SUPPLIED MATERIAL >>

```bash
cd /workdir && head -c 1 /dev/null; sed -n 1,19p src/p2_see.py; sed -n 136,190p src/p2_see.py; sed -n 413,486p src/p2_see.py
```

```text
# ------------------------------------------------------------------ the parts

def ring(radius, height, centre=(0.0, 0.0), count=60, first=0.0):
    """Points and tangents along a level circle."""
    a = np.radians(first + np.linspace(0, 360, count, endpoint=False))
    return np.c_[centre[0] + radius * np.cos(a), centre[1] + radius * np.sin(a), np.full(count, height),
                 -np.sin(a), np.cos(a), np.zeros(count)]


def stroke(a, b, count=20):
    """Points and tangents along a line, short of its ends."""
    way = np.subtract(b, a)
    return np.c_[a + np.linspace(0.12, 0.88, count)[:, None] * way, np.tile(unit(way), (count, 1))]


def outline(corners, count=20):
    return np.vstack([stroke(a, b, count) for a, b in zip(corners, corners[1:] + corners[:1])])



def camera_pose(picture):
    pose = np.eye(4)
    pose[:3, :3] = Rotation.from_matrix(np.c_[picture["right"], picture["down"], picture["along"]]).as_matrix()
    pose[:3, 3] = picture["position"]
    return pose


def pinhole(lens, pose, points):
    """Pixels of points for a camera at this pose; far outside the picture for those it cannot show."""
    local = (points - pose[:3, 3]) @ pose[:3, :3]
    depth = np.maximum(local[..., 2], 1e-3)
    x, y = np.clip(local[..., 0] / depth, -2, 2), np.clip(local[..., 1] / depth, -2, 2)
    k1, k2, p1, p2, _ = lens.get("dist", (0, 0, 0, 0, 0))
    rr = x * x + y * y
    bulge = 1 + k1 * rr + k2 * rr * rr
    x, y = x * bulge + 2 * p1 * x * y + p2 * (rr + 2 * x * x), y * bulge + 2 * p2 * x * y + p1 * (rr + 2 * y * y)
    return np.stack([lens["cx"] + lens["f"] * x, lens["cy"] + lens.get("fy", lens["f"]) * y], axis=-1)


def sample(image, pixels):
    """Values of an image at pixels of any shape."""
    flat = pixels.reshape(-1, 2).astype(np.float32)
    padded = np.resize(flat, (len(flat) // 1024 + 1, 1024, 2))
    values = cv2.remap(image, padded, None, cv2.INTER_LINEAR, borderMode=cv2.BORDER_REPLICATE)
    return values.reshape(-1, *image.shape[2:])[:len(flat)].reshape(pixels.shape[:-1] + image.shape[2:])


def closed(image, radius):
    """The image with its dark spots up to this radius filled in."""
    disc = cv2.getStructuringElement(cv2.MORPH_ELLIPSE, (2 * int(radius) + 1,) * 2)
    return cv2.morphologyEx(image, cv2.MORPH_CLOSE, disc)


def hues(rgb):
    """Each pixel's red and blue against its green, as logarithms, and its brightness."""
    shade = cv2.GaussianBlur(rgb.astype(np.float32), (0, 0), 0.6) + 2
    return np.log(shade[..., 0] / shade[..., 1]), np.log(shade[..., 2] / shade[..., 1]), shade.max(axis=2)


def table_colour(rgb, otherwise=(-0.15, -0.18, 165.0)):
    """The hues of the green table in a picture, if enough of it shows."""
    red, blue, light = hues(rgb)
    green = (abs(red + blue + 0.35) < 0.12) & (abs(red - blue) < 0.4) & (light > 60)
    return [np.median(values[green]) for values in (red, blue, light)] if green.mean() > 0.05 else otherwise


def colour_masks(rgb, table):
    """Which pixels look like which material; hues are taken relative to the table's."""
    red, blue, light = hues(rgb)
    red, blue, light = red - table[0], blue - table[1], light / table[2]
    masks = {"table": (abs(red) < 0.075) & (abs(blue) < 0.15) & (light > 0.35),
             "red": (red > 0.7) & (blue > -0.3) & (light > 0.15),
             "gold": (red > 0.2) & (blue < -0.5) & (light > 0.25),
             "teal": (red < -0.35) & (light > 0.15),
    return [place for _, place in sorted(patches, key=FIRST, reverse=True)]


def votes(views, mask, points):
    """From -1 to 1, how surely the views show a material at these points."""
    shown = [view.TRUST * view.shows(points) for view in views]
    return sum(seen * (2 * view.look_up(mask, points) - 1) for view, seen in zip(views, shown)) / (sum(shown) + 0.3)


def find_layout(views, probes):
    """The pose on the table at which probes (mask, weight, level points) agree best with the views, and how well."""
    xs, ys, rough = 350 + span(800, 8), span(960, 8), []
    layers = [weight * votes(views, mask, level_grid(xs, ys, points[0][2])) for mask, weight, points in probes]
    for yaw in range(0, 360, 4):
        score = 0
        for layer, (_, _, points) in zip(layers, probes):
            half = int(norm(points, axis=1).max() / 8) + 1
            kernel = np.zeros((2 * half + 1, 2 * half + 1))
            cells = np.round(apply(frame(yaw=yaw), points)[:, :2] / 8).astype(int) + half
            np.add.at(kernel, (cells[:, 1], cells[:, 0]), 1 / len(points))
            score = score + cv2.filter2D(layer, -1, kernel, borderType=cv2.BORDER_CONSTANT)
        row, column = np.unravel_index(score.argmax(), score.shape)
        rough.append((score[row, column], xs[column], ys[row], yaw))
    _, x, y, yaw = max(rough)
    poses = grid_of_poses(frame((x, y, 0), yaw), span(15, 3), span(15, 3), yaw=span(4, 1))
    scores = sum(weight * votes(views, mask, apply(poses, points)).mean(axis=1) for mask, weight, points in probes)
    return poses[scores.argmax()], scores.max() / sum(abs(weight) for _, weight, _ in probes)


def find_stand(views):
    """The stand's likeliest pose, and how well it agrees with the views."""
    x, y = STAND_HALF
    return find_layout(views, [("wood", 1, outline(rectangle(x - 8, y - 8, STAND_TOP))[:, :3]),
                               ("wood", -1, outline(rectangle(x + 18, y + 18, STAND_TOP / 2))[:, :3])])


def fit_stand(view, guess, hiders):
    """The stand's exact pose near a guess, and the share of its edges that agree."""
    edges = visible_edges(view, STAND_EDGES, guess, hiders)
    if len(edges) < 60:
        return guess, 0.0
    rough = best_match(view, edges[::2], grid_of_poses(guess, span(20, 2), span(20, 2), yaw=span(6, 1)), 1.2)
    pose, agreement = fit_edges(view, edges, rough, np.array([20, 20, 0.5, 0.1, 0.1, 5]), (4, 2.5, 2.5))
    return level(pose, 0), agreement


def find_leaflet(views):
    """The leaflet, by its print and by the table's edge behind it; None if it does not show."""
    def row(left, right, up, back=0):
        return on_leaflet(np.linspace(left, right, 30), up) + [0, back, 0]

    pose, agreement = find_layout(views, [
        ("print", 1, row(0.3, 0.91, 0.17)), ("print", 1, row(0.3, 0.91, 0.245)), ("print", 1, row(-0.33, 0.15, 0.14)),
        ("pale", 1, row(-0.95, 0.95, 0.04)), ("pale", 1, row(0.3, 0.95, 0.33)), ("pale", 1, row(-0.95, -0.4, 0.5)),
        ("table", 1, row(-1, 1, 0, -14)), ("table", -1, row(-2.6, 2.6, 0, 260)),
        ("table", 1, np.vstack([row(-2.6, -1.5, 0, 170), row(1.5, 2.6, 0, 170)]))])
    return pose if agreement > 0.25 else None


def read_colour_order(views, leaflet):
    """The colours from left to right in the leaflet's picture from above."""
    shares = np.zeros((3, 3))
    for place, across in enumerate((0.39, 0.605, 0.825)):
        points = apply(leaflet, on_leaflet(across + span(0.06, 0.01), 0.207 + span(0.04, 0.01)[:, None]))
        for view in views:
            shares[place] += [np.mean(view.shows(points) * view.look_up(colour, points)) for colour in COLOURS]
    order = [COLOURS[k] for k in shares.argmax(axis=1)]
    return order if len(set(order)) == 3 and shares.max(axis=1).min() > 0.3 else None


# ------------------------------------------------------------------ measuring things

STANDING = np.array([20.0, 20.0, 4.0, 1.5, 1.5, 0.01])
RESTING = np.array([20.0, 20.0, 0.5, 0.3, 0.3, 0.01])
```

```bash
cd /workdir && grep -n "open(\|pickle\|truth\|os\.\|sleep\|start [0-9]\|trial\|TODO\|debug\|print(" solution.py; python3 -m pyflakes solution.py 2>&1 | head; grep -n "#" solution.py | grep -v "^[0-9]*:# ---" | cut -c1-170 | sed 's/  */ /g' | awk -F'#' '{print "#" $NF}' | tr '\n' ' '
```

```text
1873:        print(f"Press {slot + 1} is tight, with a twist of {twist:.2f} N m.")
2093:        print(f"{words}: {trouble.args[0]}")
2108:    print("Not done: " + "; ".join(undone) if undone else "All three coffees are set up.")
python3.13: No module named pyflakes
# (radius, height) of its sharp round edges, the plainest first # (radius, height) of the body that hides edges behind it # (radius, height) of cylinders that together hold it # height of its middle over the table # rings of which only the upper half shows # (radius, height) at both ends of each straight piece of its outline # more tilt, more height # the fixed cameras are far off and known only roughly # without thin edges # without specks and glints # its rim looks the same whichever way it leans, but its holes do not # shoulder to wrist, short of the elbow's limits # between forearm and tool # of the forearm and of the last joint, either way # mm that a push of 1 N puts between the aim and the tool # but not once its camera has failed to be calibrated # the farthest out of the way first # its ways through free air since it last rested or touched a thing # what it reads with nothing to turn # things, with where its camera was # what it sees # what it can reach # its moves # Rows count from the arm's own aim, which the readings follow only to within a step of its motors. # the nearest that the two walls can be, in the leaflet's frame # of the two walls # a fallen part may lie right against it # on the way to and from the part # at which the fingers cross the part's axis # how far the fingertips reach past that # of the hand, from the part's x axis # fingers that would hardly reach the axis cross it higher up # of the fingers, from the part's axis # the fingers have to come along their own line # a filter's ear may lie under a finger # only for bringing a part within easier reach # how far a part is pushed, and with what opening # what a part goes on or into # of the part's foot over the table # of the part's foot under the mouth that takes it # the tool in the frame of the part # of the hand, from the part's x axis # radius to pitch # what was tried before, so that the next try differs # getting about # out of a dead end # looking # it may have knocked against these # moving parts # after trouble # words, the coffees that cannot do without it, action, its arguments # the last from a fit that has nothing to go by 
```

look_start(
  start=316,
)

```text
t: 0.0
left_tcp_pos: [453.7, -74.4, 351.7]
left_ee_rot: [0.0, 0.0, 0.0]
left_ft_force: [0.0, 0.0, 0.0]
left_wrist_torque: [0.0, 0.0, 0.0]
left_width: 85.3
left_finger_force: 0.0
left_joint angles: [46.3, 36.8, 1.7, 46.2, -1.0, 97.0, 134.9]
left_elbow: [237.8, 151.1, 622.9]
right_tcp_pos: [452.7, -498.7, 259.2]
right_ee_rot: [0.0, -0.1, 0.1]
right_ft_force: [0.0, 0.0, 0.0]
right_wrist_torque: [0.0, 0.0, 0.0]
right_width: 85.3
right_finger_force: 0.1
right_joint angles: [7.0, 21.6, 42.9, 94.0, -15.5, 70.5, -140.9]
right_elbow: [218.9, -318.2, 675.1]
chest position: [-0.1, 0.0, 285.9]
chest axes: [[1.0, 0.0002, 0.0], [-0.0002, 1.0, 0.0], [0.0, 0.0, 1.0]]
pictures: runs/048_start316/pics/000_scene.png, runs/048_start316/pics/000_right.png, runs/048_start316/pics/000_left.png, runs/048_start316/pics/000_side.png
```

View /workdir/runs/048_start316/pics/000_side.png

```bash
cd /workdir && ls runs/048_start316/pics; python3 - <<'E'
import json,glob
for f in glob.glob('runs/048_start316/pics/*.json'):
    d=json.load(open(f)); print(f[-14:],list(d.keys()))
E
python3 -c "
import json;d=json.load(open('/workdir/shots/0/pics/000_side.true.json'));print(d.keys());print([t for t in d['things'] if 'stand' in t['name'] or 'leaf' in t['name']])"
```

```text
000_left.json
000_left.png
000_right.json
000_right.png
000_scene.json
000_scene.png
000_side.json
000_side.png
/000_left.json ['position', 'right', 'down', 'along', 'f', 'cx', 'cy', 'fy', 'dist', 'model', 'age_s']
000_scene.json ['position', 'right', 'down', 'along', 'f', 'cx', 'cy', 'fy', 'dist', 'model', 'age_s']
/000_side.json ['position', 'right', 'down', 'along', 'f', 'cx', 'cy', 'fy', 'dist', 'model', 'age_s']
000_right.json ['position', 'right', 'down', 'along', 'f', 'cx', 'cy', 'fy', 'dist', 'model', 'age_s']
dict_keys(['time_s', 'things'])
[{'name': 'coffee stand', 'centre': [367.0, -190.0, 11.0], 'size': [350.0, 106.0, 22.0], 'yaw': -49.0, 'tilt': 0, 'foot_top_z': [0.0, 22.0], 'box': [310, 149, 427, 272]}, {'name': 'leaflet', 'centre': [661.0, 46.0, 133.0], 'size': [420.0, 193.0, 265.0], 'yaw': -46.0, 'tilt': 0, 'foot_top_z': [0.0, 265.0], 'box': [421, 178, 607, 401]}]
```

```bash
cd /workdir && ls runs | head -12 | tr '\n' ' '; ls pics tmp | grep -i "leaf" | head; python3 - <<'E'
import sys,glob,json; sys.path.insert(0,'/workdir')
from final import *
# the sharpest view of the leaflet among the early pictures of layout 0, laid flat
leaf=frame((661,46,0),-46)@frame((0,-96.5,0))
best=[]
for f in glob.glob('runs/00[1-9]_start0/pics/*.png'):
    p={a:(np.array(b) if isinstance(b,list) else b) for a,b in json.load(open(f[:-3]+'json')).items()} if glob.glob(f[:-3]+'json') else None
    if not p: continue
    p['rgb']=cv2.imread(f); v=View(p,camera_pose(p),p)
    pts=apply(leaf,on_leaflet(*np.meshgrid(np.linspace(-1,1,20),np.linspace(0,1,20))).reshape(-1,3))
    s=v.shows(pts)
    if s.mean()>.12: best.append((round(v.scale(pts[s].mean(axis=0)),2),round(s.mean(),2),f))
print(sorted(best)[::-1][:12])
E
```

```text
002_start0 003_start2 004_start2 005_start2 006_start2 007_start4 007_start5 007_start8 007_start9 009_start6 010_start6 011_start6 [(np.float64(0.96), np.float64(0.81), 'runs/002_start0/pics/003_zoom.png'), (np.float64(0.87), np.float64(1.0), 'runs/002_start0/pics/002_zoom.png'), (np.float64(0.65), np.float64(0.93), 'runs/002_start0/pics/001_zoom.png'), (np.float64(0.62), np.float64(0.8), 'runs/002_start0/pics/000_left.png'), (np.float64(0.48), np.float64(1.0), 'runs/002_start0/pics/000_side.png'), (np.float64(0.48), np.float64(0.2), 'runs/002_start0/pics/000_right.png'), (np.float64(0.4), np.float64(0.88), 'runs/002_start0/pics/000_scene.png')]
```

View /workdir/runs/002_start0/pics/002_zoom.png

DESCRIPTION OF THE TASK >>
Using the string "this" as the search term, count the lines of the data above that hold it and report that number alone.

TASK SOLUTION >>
2